We define P(x,y) in the following way: Given an initial undirected graph of n vertices, P(x,y)=1 if an induced subgraph with exactly x vertices and y edges exists. Else P(x,y)=0.
For example, let as condider the graph with adjecency matrix A [ 0 1 0 ; 1 0 0 ; 0 0 0; ] (vetrex 1 is connected with vertex 2 and vertex 3 stands alone)
P(3,1)=1, because the initital graph has 3 vertices and 1 edge.
P(2,1)=1, because if we keep vertex 1 and vertex 2 as induced subgraph, we have 2 vertices and 1 edge.
P(2,0)=1, because if we choose vertex 1 and 3 as induced subgraph ( or 2 and 3), we have 2 vertices and 0 edges.
P(1,0)=1, because if we choose any signle vertex as induced subgraph, we have 1 vertex and 0 edges.
The sum of p(X,Y) is 4 in the example.
Let us now assume that we have 3 known integers : n, a, b.
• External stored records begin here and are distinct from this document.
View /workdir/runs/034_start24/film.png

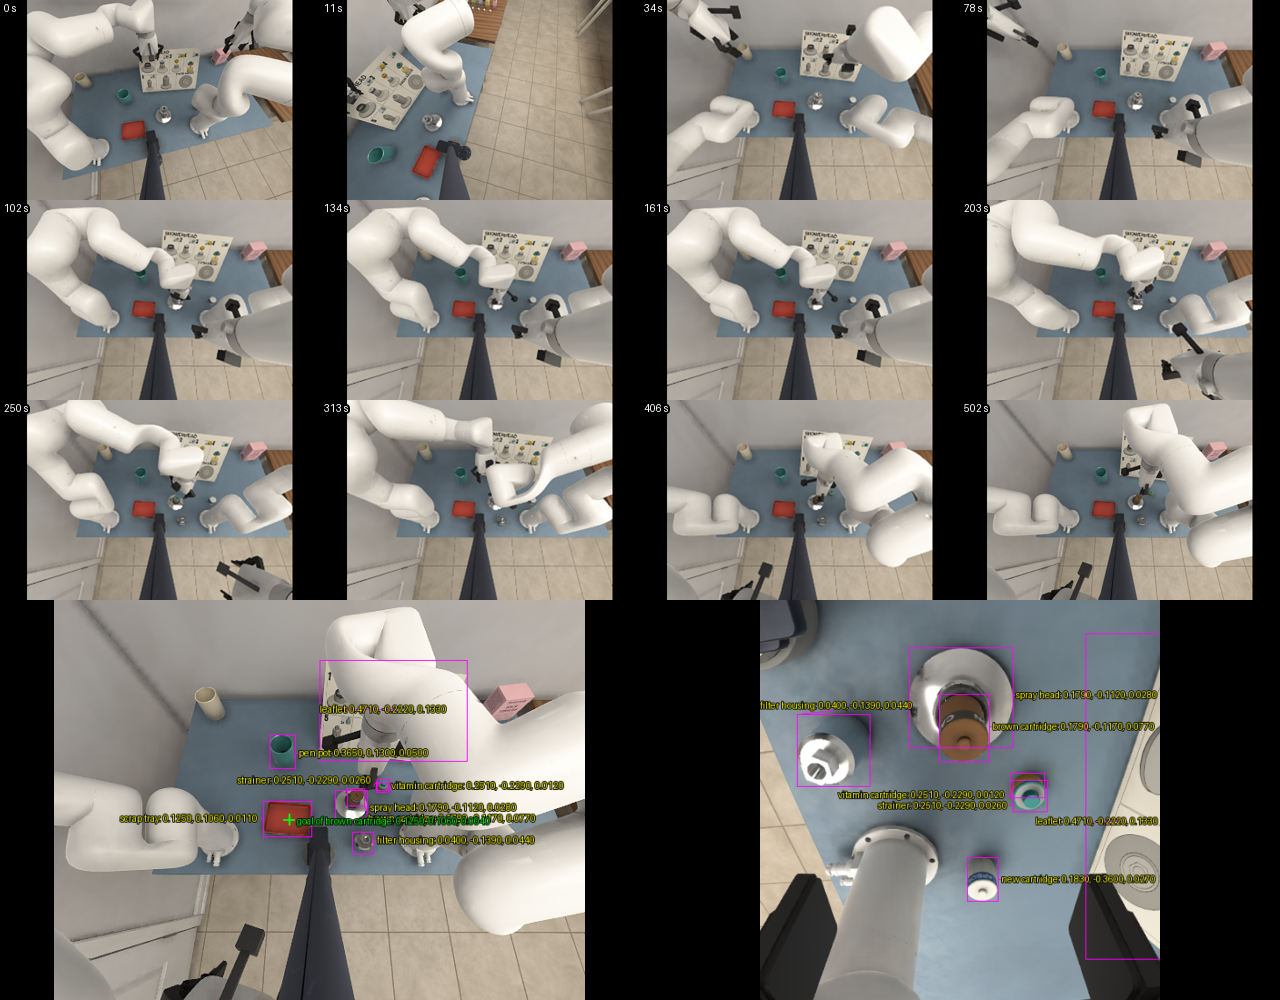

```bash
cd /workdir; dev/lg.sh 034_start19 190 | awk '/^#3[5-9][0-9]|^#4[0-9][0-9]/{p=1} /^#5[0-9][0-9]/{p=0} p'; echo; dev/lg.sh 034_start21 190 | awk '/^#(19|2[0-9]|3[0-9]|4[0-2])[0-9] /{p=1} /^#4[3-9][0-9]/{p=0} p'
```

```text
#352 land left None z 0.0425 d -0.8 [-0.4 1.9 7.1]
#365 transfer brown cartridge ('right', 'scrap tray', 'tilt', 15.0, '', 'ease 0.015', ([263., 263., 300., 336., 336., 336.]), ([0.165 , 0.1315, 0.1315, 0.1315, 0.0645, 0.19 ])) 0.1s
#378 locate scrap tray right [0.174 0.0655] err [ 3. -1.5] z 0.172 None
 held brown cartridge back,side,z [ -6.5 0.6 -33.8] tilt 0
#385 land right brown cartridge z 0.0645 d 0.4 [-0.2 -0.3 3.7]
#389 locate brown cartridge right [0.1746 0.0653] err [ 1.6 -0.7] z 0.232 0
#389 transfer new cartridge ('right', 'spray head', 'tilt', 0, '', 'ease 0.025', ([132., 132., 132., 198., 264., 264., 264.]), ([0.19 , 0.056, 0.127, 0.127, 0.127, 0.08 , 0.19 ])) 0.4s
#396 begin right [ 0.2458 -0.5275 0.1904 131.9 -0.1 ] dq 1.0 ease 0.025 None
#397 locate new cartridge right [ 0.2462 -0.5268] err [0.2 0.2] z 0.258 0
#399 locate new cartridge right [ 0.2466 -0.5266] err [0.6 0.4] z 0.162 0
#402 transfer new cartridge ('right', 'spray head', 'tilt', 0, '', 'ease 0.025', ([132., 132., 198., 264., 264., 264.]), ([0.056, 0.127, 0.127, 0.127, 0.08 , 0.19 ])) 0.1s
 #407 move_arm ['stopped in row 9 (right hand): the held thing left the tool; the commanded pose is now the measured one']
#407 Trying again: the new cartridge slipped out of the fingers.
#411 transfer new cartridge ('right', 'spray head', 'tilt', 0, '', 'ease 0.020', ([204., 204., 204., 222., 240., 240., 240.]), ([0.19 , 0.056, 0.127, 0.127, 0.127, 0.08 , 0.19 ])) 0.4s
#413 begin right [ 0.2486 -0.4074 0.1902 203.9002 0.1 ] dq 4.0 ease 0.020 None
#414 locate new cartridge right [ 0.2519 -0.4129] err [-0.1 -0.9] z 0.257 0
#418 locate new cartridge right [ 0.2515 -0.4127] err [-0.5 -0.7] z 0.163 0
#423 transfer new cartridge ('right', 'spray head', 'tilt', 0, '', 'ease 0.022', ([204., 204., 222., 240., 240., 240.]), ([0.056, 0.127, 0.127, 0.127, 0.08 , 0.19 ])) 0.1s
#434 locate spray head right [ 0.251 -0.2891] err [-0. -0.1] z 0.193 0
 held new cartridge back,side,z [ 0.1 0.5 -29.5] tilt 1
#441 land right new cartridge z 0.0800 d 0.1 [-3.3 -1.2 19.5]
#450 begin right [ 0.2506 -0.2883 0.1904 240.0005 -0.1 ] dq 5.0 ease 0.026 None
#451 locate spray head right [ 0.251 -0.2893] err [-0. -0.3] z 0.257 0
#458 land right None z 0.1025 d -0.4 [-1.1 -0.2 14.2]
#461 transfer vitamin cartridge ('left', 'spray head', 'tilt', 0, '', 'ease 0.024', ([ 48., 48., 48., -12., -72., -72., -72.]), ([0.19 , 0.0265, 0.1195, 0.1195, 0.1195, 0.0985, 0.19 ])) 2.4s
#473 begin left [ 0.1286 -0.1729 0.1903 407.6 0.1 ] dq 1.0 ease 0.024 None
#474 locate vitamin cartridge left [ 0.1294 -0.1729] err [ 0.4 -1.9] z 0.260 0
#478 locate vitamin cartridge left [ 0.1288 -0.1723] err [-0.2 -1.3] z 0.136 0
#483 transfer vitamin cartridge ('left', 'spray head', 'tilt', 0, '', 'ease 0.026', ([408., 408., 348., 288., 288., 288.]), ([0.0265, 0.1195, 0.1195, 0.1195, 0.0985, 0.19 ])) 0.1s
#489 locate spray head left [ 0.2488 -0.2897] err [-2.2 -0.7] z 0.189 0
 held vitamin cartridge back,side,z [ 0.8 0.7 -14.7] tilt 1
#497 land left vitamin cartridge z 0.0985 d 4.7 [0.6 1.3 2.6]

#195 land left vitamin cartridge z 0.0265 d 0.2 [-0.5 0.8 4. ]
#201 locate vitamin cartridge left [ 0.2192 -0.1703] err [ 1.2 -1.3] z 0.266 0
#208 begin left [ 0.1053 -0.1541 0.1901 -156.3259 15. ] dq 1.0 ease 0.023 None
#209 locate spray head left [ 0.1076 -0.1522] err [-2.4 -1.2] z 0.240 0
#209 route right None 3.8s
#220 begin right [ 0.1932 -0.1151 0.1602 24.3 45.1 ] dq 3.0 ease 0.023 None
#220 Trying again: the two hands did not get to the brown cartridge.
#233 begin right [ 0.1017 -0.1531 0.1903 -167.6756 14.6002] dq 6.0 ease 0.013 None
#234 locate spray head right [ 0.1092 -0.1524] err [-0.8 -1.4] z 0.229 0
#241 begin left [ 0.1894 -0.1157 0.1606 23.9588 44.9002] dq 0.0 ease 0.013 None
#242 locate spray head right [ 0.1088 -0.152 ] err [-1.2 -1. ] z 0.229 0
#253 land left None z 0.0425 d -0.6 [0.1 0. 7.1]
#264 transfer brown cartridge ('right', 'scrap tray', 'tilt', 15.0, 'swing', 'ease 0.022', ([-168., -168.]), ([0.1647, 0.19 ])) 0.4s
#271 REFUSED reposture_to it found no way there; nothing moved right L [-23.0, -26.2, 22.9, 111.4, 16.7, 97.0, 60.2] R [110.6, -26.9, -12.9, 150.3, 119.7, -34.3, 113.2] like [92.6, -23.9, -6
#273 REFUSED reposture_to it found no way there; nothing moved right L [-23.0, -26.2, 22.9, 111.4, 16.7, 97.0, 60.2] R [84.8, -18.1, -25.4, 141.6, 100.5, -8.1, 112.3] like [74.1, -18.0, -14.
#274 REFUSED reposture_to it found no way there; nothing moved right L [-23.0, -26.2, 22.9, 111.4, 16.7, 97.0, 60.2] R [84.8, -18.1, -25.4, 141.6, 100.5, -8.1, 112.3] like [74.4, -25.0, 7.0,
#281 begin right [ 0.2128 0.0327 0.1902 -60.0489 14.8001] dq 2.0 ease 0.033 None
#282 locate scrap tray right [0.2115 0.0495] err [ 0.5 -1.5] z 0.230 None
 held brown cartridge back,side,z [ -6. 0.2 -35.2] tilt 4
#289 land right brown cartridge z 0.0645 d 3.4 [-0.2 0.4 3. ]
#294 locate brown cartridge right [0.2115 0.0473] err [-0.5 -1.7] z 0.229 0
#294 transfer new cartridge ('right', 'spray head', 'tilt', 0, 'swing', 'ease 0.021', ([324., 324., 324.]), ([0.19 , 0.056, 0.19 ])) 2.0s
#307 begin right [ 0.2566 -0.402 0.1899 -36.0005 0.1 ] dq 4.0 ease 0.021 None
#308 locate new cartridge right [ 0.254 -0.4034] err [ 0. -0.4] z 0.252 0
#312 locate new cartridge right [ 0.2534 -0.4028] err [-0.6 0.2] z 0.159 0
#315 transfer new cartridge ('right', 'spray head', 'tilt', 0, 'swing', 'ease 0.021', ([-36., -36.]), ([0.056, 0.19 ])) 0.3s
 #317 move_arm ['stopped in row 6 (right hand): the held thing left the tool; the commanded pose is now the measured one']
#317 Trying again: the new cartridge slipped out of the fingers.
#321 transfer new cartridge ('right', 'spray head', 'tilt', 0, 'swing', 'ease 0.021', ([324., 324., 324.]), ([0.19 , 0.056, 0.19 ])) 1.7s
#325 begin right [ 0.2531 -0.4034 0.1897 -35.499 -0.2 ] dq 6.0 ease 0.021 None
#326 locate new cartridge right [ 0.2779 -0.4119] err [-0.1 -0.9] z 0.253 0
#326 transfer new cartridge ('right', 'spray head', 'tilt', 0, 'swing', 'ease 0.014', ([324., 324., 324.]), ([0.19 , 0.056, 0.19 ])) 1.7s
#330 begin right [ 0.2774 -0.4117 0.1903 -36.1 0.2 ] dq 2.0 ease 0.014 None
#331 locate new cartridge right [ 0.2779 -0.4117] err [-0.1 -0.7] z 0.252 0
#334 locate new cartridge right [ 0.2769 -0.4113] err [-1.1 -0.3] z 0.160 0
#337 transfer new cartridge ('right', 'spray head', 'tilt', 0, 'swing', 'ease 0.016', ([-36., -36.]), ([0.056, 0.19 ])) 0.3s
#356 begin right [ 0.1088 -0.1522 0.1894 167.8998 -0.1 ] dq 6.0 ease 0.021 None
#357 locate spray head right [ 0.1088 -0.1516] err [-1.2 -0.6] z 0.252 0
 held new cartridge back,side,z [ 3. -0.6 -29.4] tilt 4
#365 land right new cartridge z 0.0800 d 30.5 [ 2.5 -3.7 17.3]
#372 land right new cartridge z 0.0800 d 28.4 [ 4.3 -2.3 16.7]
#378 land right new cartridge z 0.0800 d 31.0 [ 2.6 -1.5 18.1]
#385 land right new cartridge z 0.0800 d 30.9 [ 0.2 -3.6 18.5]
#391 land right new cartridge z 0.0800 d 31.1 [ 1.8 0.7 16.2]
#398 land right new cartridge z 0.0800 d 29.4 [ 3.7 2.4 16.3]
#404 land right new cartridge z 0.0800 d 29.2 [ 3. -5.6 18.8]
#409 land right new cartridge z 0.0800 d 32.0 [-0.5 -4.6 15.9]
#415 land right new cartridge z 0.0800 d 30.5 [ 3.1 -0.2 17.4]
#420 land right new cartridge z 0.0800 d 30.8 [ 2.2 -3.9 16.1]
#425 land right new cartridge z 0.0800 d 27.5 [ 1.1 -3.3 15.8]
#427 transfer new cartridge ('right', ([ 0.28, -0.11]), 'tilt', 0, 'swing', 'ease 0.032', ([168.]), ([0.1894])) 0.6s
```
We also know that a - b >= n ^ (3/2) and that P(n/2 , a) = 1 and P(n/2, b)=1. ( n is an even number)
Our task is to choose the optimal initial undirected graph with n vertices, in order to minimize the sum of p(x,y) for all possible induced subgraphs. The restrictions mentioned above must also hold.
How can we find the optimal initial graph?I have been thinking about this problem for many hours, but I could not come up with a good solution.
If we ignore the P(n/2 , a) = 1 and P(n/2, b)=1 restrictions, I figured out that the optimal choise would be a graph with an adjecency matrix [ 0 0 0 .... 0 0 0 ; 0 0 0 .... 0 0 0 ....; ........... 0 0 0....] or [ 1 1 1 .... 1 1 1; 1 1 1... 1 1 1; .... 1 1 1...] , as these choices yield n as a sum of p(x,y). But taken into account the restrictions mentioned above, it is not always possible to choose that type of initial graph.